MattW wrote: ↑Mon Dec 23, 2019 8:56 am
So is the new service going to be on entirely separated tracks then? For both directions? Unless they're ready to build a new double-track railroad, that seems very short-sighted and inefficient.
The articles written about this seem to say that four tracks from DC to Richmond is eventually in the plans.
This is good, but we should also bear in mind that the RF&P is a very old route - and has quite a lot of constraints that will make turning it into a world-class railroad pretty difficult. Much of the route is quite curvy meaning that even with electrification, it would still be slow.
The current plan calls for only minor realignments, mostly within the existing right-of-way. This makes sense as an endgame north of Quantico, where the right-of-way is pretty much hemmed in by the river, by development, or both - making anything more than minor curve changes difficult.

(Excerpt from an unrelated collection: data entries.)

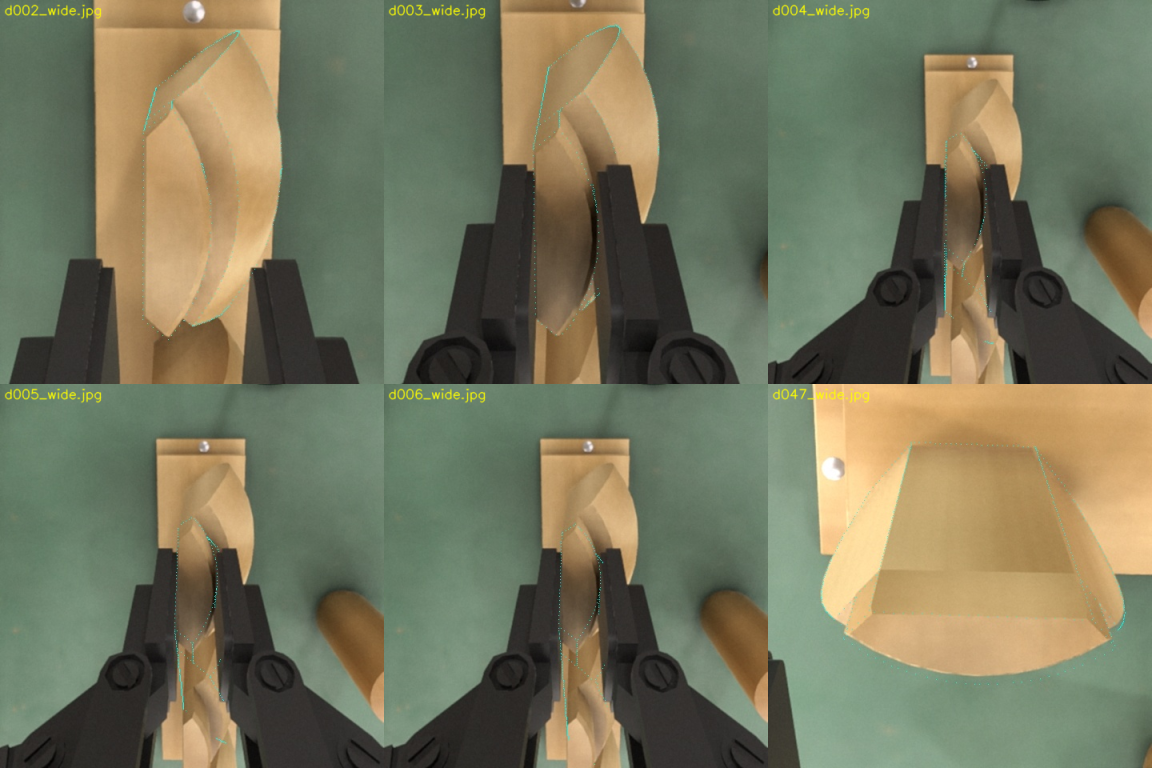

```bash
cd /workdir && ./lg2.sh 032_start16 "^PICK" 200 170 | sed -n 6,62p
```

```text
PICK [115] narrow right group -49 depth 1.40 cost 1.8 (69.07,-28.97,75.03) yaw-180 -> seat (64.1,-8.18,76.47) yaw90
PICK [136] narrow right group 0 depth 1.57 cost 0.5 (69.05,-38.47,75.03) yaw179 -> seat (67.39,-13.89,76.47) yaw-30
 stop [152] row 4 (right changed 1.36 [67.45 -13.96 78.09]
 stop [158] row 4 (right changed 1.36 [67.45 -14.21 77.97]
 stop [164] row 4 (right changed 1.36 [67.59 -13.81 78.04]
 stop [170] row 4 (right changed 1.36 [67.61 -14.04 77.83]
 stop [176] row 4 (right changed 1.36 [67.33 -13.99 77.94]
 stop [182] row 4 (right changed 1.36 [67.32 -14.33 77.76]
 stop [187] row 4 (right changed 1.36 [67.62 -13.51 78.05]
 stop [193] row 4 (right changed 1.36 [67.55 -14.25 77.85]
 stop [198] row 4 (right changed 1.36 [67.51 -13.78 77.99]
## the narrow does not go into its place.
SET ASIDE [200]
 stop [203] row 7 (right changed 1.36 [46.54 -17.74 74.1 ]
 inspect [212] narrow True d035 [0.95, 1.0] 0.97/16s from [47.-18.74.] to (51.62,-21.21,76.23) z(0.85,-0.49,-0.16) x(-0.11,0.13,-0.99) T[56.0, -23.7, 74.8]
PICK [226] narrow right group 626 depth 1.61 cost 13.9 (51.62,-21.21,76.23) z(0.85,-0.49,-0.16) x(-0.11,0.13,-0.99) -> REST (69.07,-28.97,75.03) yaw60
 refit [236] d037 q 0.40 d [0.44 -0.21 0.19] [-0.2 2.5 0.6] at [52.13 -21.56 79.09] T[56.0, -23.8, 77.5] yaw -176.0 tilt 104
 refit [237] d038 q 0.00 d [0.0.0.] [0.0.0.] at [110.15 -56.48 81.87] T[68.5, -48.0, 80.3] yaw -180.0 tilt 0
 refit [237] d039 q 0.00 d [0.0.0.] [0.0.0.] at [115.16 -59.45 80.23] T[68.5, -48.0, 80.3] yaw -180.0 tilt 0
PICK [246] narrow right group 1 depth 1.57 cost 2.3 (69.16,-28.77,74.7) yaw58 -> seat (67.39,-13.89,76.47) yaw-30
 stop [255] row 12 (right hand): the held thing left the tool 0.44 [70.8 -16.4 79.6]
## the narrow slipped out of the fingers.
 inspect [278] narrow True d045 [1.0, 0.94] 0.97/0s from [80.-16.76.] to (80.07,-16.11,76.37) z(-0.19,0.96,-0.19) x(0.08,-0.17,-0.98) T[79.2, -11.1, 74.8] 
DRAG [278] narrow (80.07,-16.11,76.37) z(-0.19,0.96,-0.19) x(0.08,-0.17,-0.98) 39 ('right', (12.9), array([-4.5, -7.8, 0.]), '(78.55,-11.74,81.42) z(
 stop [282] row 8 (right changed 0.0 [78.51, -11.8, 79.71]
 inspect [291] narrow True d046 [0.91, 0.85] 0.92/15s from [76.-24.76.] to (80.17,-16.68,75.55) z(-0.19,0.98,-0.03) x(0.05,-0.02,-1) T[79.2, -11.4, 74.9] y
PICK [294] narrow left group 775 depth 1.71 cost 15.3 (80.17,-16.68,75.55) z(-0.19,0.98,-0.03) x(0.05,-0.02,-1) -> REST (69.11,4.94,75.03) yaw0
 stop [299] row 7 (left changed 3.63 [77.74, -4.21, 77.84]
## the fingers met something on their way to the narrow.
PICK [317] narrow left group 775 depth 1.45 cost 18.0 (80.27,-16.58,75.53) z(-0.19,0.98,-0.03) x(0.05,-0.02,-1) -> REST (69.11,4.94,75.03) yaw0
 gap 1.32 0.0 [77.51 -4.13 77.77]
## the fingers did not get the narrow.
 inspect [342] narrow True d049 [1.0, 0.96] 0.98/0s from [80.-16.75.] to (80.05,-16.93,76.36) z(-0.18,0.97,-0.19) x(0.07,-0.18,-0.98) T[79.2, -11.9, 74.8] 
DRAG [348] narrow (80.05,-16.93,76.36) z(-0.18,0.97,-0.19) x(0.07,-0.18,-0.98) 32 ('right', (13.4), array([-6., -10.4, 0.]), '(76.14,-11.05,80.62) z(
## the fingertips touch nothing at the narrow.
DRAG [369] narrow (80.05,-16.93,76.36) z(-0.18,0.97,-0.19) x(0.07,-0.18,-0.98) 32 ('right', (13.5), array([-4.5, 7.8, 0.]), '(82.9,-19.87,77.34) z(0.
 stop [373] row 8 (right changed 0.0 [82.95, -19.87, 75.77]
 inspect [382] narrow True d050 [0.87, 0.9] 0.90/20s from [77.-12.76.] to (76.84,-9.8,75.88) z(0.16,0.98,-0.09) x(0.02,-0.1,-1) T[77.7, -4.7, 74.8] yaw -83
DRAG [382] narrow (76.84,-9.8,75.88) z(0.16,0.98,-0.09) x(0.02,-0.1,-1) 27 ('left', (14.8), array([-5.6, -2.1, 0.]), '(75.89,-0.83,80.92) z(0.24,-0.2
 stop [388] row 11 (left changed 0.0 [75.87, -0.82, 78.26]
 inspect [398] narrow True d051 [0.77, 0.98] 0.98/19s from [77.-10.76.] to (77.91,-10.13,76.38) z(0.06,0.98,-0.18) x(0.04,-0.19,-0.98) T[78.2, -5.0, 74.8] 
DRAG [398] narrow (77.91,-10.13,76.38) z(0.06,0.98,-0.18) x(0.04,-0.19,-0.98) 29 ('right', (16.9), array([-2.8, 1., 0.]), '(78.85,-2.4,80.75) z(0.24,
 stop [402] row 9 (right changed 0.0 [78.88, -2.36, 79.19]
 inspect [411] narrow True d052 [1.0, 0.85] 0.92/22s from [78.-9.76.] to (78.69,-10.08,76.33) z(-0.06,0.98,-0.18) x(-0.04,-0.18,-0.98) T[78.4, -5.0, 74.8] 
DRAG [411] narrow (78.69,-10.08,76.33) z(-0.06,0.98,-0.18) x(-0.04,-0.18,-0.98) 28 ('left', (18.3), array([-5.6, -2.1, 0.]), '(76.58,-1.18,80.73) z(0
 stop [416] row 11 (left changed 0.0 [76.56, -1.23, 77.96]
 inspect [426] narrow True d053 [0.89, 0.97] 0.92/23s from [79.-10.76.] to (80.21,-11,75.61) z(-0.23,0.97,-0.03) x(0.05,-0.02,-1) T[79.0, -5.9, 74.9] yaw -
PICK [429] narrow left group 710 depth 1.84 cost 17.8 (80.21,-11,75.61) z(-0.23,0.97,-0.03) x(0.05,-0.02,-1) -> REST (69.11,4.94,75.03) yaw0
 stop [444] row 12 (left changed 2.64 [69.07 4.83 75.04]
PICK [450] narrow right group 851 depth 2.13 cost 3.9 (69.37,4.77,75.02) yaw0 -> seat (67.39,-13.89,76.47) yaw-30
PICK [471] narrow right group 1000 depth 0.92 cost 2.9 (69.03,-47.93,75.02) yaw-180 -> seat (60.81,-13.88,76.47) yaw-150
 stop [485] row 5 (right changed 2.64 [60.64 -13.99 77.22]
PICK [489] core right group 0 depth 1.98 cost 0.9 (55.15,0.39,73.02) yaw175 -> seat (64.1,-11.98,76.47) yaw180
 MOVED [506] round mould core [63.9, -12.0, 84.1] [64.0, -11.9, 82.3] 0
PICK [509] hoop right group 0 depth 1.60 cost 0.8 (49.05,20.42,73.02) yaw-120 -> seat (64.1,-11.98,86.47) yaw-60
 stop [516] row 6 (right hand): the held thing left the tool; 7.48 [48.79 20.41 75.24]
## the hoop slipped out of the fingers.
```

South of Quantico, however, things change. Much of the route goes across the countryside, where there would be few things (other than trees) to stand in the way of building a true high speed alignment. When there is enough service planned to merit four tracks all the way to Richmond, I hope that a full electrified HSR route, with top speeds north of 200 and no curves slower than 150, might be on the agenda as a part of that. This would involve quite a bit of greenfield construction, including high speed bypasses of Fredericksburg and Ashland. Going passenger-only would allow for steeper grades, up to 3 or 4%, instead of the typical 1% max allowed for freight, so that might make it easier to find a route without quite so much earth moving. Regardless, it would cost a pretty penny - but worth it, given how many routes funnel into the NEC through Richmond. Hey, it might even make sense as a demonstration next gen HSR project for Amtrak.